There are a few ways that asbestos can be recycled once it has been removed from the home. One method involves putting the asbestos through a process of thermal decomposition. This breaks down the fibers and transforms them into a non-toxic, inert mineral that can be reused. Another method uses a microwave thermal process to break down the asbestos into a glass-ceramic material. The resulting product can be used to make ceramic tiles and other household products.


Schools that are affected by asbestos-containing materials should make sure they have an asbestos management plan (AMP). The AMP should include periodic surveillance, inspection/reinspection, abatement/remediation, and response/post-response actions. School officials should also consider increasing their awareness and understanding of asbestos abatement regulations, including air monitoring during and after abatement.
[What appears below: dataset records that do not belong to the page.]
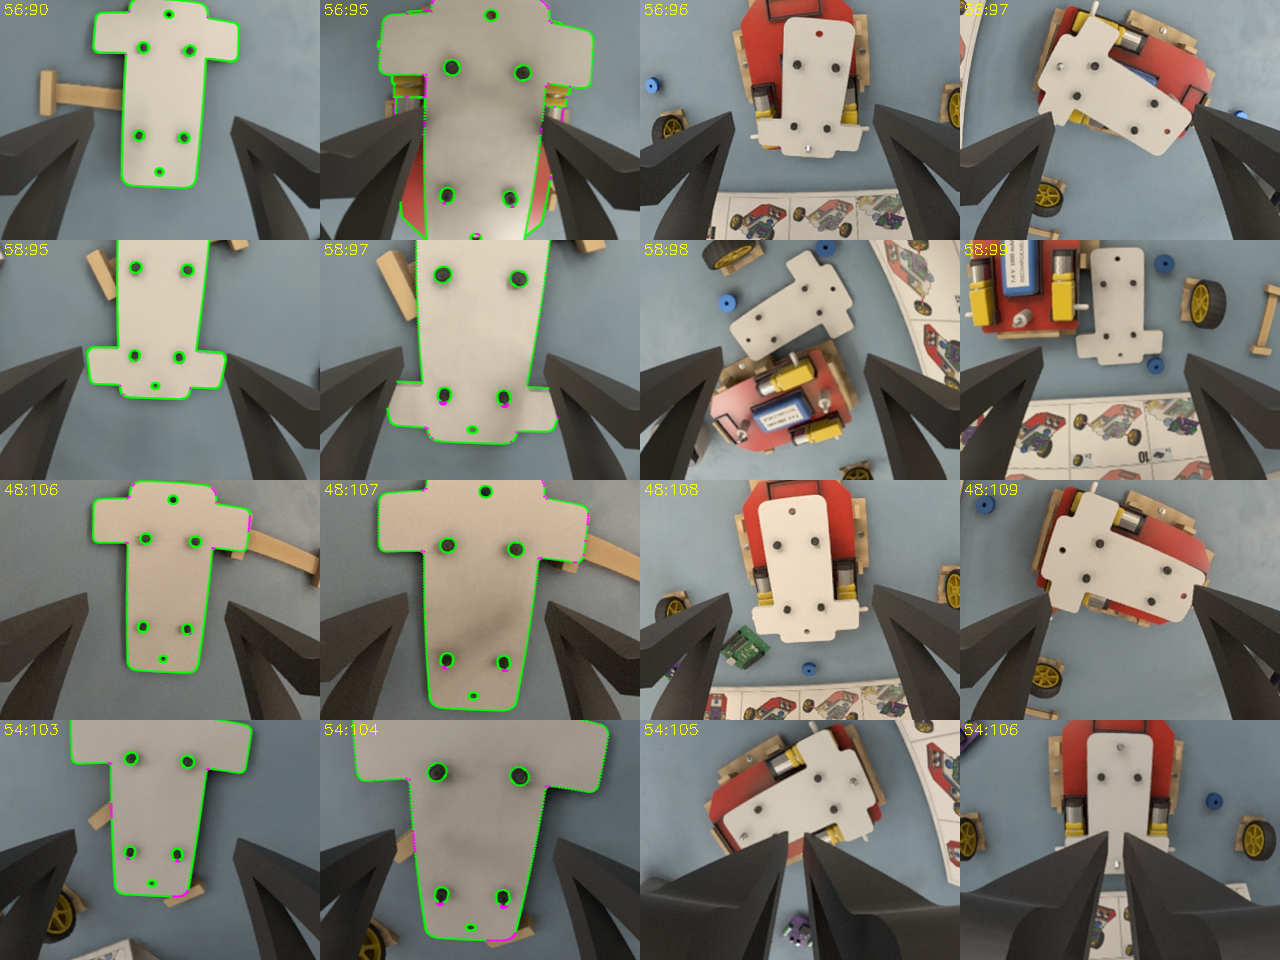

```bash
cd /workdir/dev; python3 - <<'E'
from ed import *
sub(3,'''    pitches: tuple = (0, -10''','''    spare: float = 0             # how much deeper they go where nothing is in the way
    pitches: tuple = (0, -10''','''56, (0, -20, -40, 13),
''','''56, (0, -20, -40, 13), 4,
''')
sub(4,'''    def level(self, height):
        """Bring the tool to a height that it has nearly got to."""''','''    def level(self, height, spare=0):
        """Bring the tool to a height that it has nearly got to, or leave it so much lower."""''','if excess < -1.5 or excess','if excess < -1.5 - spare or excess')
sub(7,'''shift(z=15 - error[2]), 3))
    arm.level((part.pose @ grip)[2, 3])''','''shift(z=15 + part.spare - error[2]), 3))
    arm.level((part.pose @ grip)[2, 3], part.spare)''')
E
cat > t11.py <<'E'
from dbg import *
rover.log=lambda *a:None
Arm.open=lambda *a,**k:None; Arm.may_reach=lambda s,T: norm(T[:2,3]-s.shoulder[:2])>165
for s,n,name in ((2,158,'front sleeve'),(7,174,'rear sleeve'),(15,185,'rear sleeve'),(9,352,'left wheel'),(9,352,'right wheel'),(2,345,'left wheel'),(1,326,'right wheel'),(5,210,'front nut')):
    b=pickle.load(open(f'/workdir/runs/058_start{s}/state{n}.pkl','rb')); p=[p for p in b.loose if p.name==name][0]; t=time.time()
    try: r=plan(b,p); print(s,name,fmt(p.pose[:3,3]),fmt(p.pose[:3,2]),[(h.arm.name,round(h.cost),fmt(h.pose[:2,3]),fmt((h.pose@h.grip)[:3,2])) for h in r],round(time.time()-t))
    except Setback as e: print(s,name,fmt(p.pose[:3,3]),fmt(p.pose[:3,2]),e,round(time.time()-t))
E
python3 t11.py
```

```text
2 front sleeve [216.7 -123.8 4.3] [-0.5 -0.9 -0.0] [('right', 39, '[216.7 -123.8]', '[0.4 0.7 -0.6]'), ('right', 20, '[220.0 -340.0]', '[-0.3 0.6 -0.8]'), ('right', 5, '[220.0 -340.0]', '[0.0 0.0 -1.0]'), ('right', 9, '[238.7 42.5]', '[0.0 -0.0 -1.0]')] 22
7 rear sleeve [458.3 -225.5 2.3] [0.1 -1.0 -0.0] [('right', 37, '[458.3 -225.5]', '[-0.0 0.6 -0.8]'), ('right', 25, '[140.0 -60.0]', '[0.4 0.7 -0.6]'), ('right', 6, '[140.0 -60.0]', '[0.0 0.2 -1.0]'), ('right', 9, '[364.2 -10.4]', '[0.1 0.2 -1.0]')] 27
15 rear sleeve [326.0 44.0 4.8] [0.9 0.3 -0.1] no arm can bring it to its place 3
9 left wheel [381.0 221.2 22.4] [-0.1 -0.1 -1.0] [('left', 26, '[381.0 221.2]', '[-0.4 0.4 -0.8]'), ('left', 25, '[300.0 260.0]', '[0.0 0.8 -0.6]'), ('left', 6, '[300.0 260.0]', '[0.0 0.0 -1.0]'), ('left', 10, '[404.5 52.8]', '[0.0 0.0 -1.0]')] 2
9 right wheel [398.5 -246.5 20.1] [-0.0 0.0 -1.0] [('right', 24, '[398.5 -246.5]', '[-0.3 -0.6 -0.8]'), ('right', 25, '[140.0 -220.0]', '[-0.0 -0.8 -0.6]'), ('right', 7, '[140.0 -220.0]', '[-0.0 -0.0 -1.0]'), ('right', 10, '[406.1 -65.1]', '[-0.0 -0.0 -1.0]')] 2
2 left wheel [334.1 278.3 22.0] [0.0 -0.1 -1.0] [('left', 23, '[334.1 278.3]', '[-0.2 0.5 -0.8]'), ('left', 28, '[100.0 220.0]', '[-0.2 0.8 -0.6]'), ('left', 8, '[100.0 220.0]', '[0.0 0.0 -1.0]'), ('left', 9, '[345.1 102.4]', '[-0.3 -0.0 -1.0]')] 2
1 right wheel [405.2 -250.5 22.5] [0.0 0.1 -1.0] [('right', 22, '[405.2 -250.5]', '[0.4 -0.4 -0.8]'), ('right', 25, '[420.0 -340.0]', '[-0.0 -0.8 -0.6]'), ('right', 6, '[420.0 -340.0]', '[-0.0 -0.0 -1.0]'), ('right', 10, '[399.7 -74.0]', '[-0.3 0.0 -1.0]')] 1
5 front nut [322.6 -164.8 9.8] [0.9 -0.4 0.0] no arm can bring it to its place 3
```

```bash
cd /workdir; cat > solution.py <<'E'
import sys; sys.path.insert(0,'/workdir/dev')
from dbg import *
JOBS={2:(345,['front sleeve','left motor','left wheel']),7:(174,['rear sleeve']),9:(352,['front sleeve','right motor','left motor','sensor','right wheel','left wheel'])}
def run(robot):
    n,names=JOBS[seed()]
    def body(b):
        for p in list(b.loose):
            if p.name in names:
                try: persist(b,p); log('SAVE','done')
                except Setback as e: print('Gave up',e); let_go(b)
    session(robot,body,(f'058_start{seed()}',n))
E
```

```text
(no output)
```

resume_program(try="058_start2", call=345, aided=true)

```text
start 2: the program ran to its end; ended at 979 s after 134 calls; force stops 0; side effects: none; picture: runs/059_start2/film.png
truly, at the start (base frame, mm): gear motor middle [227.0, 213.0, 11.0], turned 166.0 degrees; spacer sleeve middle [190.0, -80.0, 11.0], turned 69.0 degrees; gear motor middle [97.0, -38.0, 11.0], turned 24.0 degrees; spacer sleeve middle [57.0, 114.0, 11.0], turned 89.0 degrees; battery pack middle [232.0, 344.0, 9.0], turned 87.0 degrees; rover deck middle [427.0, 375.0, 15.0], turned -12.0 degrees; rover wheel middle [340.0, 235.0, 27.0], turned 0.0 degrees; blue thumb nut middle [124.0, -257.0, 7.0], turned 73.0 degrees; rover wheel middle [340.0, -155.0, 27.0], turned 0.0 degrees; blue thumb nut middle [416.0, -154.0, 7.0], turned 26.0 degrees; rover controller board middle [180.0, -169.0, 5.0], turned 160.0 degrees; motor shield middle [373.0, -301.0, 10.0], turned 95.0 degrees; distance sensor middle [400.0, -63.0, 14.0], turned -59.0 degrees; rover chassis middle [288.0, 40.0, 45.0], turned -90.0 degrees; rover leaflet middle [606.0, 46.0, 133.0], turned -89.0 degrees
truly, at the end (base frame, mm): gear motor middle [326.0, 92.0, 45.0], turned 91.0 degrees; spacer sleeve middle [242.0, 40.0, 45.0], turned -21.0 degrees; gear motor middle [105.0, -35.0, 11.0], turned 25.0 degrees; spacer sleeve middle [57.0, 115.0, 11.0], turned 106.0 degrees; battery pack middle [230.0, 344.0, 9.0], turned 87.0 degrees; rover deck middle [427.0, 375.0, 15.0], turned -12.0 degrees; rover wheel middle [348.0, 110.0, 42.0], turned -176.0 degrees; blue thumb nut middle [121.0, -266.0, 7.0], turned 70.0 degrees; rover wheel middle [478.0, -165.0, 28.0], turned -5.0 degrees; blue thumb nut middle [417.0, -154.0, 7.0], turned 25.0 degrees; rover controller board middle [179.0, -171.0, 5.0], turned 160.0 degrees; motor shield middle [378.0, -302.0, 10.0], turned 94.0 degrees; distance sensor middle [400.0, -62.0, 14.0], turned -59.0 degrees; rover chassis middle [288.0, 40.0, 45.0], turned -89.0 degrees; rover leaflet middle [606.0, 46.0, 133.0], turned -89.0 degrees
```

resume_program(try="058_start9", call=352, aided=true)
During abatement, air quality tests are required to ensure that asbestos dust and fibers are not released into occupied areas of the building. A number of different testing strategies are used, and the appropriate method is determined by a variety of factors, including the type of asbestos, previous activities, etc. PCM testing is generally used for non-friable work, whereas TEM testing is typically utilized for friable asbestos abatement projects.

Prior to the start of abatement, a background air test must be performed. This test involves putting a known volume of air through a filter, which is then counted to determine the concentration of asbestos fibres present in the air. This is an important measurement to use as a benchmark for later test results.

When the background air test has been completed, clearance monitoring can begin. Clearance monitoring is a process of taking static or positional samples in, and immediately surrounding, the asbestos removal work area to ensure that airborne asbestos fibre levels remain below an exposure standard. It is necessary to wet the sampled material using a fine mist of water containing a few drops of detergent before taking the sample. Patching the sampled area with duct tape may also be helpful to prevent release of additional fibres. The samples are then sent to an NVLAP-accredited laboratory for analysis.

Following abatement, school officials should work with the consultants to verify that all ACM has been removed, the area has been thoroughly cleaned and a standardized visual inspection has been conducted. In addition, satisfactory clearance air monitoring in compliance with AHERA must be completed. In some cases, hiring an independent contractor to perform clearance monitoring may be necessary. This makes the owner confident that all AHERA requirements have been met.